Trail Creek restoration grabs national attention

Work to continue in 2023

Ashley Hom, a Forest Service hydrologist and local project lead, speaks to project partners and donors at Trail Creek in an upstream area that has not been restored on Sept. 13. Here, the stream is still restricted to a single channel.

Small streams and pools dotted the restoration site at Trail Creek where human-made beaver dams were installed late last summer. The vegetation was a healthy green and the beavers, who had been absent for two decades, had returned and were hard at work constructing a lodge of their own. 

A short dusty walk up the road revealed a completely different landscape. There, the stream was still restricted to a single channel. The wetland, starved of moisture, was hard and crunchy, and the riparian plants and willows next to the stream had begun to transition to sagebrush. 

On Sept. 13, project partners, local conservation groups and visitors from around the state and country gathered at the Taylor Park wetland restoration site at Trail Creek. The project is situated at the headwaters of the Gunnison River, which has been heavily influenced by years of drought across the region. Work to restore the riparian and wetland habitat is part of a long-term project to boost the health and quality of the community’s water resources above Taylor Reservoir. 

“It’s spongy and wet and it feels right. It feels like a wetland,” said Forest Service Hydrologist Ashley Hom, a local lead on the project. 

The restoration work began in the fall of 2021, fueled by partnerships between the National Forest Foundation, the U.S. Forest Service, American Rivers, High Country Conservation Advocates and community volunteers. The pilot project’s success has attracted the attention of the Forest Service’s Washington office, the Colorado Water Conservation Board and large corporate funders such as Coca-Cola. The funding will allow partners to continue the work in 2023. 

The team is not creating wetlands, but simply restoring what was historically present in the area when beavers roamed the landscape. The creation of beaver dam analogues attenuates runoff during the spring and slowly releases the flow over the summer and into the fall. The gradual release of water restores the historic flow regime — improving the landscape’s resistance to drought and wildfires. The hope is that the beavers, a keystone species, will return and continue the work themselves. 

“It’s a nature-based solution, it’s a natural-climate solution, and it’s relatively, when you look at the costs, a very effective use of funds when it comes to attenuating water and restoring wetlands,” said Joe Lavorini, southwest Colorado program manager with National Forest Foundation, a key partner in making the project possible. “There’s no bigger issue in the West right now than trying to increase water supply and keep water on the landscape.” 
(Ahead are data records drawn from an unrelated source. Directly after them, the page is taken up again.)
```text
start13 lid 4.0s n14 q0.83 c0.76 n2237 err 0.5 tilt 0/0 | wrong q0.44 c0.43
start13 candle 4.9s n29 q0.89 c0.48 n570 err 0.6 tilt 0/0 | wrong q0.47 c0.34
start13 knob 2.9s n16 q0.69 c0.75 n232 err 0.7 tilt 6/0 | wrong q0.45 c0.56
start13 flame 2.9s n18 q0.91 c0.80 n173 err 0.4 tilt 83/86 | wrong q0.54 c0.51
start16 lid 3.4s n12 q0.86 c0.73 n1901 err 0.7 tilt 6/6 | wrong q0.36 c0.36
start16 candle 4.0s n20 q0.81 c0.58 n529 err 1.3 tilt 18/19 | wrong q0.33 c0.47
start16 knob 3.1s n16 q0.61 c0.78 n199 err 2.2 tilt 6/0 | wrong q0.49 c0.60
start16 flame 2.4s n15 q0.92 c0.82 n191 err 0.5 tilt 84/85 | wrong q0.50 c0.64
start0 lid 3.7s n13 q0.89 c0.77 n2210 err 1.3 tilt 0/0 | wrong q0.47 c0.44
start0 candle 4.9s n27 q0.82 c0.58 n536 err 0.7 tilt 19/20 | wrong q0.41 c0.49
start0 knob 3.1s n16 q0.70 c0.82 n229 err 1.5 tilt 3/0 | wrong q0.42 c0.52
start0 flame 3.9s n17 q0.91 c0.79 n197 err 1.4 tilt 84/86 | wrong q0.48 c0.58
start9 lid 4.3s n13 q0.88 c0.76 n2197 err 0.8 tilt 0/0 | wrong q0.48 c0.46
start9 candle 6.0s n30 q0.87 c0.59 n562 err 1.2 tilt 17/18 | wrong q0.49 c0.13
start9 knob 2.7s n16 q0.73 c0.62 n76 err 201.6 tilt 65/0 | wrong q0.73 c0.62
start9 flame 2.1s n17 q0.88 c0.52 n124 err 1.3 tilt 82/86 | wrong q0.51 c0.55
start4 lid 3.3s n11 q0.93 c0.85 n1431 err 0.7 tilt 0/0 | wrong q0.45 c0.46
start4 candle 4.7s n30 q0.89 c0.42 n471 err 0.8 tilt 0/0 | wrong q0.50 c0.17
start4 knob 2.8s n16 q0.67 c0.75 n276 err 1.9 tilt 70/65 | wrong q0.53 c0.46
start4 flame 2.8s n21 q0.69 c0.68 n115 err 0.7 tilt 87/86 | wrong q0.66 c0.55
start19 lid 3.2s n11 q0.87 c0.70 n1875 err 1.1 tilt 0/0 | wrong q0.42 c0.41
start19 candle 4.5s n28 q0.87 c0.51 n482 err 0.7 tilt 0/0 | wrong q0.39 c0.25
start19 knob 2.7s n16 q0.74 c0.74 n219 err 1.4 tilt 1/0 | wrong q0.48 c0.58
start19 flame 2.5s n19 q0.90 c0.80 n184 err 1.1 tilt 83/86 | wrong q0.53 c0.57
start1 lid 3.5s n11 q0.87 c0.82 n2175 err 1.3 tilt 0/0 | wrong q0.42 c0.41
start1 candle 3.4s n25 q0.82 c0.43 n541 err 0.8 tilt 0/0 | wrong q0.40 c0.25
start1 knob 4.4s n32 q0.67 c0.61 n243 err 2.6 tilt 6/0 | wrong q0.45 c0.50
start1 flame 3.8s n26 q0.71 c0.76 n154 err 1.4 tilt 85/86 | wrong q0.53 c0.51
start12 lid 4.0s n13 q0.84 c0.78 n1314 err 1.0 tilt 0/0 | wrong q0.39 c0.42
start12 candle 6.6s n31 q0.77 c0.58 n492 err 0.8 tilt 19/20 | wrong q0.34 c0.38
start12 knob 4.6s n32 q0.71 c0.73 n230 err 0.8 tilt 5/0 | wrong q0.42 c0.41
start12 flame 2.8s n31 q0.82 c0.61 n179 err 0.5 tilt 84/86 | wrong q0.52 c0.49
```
The project uses low-tech process-based restoration techniques that focus on mimicking nature. Although Colorado Parks and Wildlife was the first agency to conduct this kind of project in the valley, Trail Creek became the “poster child” of an ideal location, Hom said. It sits almost entirely on federal lands and does not conflict with agriculture, infrastructure or water rights — all factors that can quickly complicate the logistics of a restoration project. 

Since 2021, the restoration team has improved 1 mile of Trail Creek through the installation of 150 beaver dam structures, with direction of EcoMetrics and Arable Earth, experts on process-based restoration. Hundreds of volunteers pitched in, rewetting approximately 30 acres of historic wetlands and planting more than 200 willows. After learning lessons and gaining momentum, it’s also the ideal location to bring people who are skeptical of these kinds of projects due their ability to change the way water flows, Hom said. 

This work is spreading across the West as states look for new ways to mitigate the impacts of long-lasting drought conditions. Beavers, once considered a nuisance, are the superstars of the show. 

“Everybody is talking beavers right now, it is the buzz across our country,” Hom said. 

Coca-Cola, a longstanding partner with the Forest Service, The Coca-Cola Foundation and Swire Coca-Cola — which makes and distributes coke products across 13 western states — collectively gave over $200,000 toward the project for work in 2022 and 2023. 

According to Jon Radtke, Coca-Cola North America’s water sustainability program director, one of the company’s goals is to return the same amount of water to nature and the community that it uses in its beverages — focusing on some of the most stressed watersheds that it operates in, including the Colorado River Basin. 

“We want to see this work expand,” Radtke said. “I would like to see what we can do to replicate this and other watersheds nearby and maybe all across the basin.” 

Public buy-in will be instrumental in expanding the use of low-tech restoration techniques like beaver dam analogues across the county, Hom said. But for now, the team will stay focused on restoring Taylor Park, while educating the community about the benefits of “rewetting the sponge.” 

“I think the impacts could be substantial in the way of drought resiliency … I believe we can get there if we can do these projects at a broader scale. Right now, we’re just kind of going slow to go fast,” Hom said.